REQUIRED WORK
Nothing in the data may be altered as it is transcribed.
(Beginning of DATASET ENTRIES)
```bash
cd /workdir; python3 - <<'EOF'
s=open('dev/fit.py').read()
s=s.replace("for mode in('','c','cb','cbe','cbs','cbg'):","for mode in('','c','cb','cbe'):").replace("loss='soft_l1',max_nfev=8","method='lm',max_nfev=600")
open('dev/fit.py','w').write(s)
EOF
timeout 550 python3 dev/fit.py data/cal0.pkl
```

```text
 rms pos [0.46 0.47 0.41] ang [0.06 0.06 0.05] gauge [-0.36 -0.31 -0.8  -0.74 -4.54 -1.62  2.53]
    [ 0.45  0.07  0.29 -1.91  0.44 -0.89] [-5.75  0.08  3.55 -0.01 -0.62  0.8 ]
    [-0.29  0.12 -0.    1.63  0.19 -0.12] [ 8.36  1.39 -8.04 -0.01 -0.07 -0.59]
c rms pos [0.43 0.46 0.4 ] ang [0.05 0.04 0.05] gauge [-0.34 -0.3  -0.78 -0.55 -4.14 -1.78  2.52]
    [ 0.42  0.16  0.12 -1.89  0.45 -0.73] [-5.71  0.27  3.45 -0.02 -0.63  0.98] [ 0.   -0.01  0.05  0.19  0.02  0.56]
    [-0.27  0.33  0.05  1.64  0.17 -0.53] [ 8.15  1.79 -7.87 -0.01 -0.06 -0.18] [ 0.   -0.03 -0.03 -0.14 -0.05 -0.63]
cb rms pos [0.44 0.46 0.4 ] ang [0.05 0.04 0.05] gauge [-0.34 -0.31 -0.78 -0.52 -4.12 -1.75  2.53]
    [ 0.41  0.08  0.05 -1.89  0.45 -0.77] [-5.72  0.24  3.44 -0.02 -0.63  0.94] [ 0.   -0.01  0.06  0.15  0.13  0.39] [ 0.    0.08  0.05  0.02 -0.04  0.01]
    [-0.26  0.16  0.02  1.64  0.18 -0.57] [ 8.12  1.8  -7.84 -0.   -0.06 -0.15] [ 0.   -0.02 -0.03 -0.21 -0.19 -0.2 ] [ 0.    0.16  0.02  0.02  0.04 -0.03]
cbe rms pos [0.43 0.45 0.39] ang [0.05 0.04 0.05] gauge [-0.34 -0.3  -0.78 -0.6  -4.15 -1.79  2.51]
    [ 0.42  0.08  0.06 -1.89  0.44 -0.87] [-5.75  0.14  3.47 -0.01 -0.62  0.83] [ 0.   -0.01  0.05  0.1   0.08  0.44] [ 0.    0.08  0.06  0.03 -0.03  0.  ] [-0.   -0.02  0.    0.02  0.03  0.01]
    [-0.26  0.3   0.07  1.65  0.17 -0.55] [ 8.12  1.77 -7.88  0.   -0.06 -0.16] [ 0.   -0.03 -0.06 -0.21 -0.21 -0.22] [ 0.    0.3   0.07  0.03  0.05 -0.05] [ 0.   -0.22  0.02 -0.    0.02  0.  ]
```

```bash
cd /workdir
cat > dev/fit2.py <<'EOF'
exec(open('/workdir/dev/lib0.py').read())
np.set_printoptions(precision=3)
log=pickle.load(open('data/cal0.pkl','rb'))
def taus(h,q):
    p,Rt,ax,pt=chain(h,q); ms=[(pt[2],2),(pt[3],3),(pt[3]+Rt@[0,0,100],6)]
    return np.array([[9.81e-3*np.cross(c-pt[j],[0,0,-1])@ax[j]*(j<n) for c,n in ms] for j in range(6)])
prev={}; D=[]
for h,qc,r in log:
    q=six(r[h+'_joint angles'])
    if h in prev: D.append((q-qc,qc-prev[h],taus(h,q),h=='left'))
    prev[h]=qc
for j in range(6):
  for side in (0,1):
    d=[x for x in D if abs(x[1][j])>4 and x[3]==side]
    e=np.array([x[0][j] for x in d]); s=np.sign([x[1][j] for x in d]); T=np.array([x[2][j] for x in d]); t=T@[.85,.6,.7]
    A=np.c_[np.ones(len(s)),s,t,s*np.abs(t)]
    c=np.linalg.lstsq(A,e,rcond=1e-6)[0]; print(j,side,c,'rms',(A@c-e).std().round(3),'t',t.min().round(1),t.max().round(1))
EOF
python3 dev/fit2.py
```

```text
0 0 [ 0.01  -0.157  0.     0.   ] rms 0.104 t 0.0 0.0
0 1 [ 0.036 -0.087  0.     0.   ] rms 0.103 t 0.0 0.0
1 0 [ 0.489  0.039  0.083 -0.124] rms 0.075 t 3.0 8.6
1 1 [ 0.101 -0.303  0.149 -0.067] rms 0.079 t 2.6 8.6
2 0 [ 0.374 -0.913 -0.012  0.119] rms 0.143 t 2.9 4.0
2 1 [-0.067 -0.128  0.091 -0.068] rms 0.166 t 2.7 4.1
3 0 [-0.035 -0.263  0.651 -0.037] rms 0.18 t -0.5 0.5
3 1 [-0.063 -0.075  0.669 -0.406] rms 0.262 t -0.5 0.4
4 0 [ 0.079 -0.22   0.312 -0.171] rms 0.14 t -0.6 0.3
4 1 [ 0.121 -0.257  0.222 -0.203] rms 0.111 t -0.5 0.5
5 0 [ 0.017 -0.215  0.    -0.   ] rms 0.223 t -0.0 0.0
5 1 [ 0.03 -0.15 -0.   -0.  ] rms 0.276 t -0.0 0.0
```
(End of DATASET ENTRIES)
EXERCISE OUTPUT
```bash
cd /workdir; python3 - <<'EOF'
s=open('dev/fit.py').read()
s=s.replace("for mode in('','c','cb','cbe','cbs','cbg'):","for mode in('','c','cb','cbe'):").replace("loss='soft_l1',max_nfev=8","method='lm',max_nfev=600")
open('dev/fit.py','w').write(s)
EOF
timeout 550 python3 dev/fit.py data/cal0.pkl
```

```text
 rms pos [0.46 0.47 0.41] ang [0.06 0.06 0.05] gauge [-0.36 -0.31 -0.8  -0.74 -4.54 -1.62  2.53]
    [ 0.45  0.07  0.29 -1.91  0.44 -0.89] [-5.75  0.08  3.55 -0.01 -0.62  0.8 ]
    [-0.29  0.12 -0.    1.63  0.19 -0.12] [ 8.36  1.39 -8.04 -0.01 -0.07 -0.59]
c rms pos [0.43 0.46 0.4 ] ang [0.05 0.04 0.05] gauge [-0.34 -0.3  -0.78 -0.55 -4.14 -1.78  2.52]
    [ 0.42  0.16  0.12 -1.89  0.45 -0.73] [-5.71  0.27  3.45 -0.02 -0.63  0.98] [ 0.   -0.01  0.05  0.19  0.02  0.56]
    [-0.27  0.33  0.05  1.64  0.17 -0.53] [ 8.15  1.79 -7.87 -0.01 -0.06 -0.18] [ 0.   -0.03 -0.03 -0.14 -0.05 -0.63]
cb rms pos [0.44 0.46 0.4 ] ang [0.05 0.04 0.05] gauge [-0.34 -0.31 -0.78 -0.52 -4.12 -1.75  2.53]
    [ 0.41  0.08  0.05 -1.89  0.45 -0.77] [-5.72  0.24  3.44 -0.02 -0.63  0.94] [ 0.   -0.01  0.06  0.15  0.13  0.39] [ 0.    0.08  0.05  0.02 -0.04  0.01]
    [-0.26  0.16  0.02  1.64  0.18 -0.57] [ 8.12  1.8  -7.84 -0.   -0.06 -0.15] [ 0.   -0.02 -0.03 -0.21 -0.19 -0.2 ] [ 0.    0.16  0.02  0.02  0.04 -0.03]
cbe rms pos [0.43 0.45 0.39] ang [0.05 0.04 0.05] gauge [-0.34 -0.3  -0.78 -0.6  -4.15 -1.79  2.51]
    [ 0.42  0.08  0.06 -1.89  0.44 -0.87] [-5.75  0.14  3.47 -0.01 -0.62  0.83] [ 0.   -0.01  0.05  0.1   0.08  0.44] [ 0.    0.08  0.06  0.03 -0.03  0.  ] [-0.   -0.02  0.    0.02  0.03  0.01]
    [-0.26  0.3   0.07  1.65  0.17 -0.55] [ 8.12  1.77 -7.88  0.   -0.06 -0.16] [ 0.   -0.03 -0.06 -0.21 -0.21 -0.22] [ 0.    0.3   0.07  0.03  0.05 -0.05] [ 0.   -0.22  0.02 -0.    0.02  0.  ]
```

```bash
cd /workdir
cat > dev/fit2.py <<'EOF'
exec(open('/workdir/dev/lib0.py').read())
np.set_printoptions(precision=3)
log=pickle.load(open('data/cal0.pkl','rb'))
def taus(h,q):
    p,Rt,ax,pt=chain(h,q); ms=[(pt[2],2),(pt[3],3),(pt[3]+Rt@[0,0,100],6)]
    return np.array([[9.81e-3*np.cross(c-pt[j],[0,0,-1])@ax[j]*(j<n) for c,n in ms] for j in range(6)])
prev={}; D=[]
for h,qc,r in log:
    q=six(r[h+'_joint angles'])
    if h in prev: D.append((q-qc,qc-prev[h],taus(h,q),h=='left'))
    prev[h]=qc
for j in range(6):
  for side in (0,1):
    d=[x for x in D if abs(x[1][j])>4 and x[3]==side]
    e=np.array([x[0][j] for x in d]); s=np.sign([x[1][j] for x in d]); T=np.array([x[2][j] for x in d]); t=T@[.85,.6,.7]
    A=np.c_[np.ones(len(s)),s,t,s*np.abs(t)]
    c=np.linalg.lstsq(A,e,rcond=1e-6)[0]; print(j,side,c,'rms',(A@c-e).std().round(3),'t',t.min().round(1),t.max().round(1))
EOF
python3 dev/fit2.py
```

```text
0 0 [ 0.01  -0.157  0.     0.   ] rms 0.104 t 0.0 0.0
0 1 [ 0.036 -0.087  0.     0.   ] rms 0.103 t 0.0 0.0
1 0 [ 0.489  0.039  0.083 -0.124] rms 0.075 t 3.0 8.6
1 1 [ 0.101 -0.303  0.149 -0.067] rms 0.079 t 2.6 8.6
2 0 [ 0.374 -0.913 -0.012  0.119] rms 0.143 t 2.9 4.0
2 1 [-0.067 -0.128  0.091 -0.068] rms 0.166 t 2.7 4.1
3 0 [-0.035 -0.263  0.651 -0.037] rms 0.18 t -0.5 0.5
3 1 [-0.063 -0.075  0.669 -0.406] rms 0.262 t -0.5 0.4
4 0 [ 0.079 -0.22   0.312 -0.171] rms 0.14 t -0.6 0.3
4 1 [ 0.121 -0.257  0.222 -0.203] rms 0.111 t -0.5 0.5
5 0 [ 0.017 -0.215  0.    -0.   ] rms 0.223 t -0.0 0.0
5 1 [ 0.03 -0.15 -0.   -0.  ] rms 0.276 t -0.0 0.0
```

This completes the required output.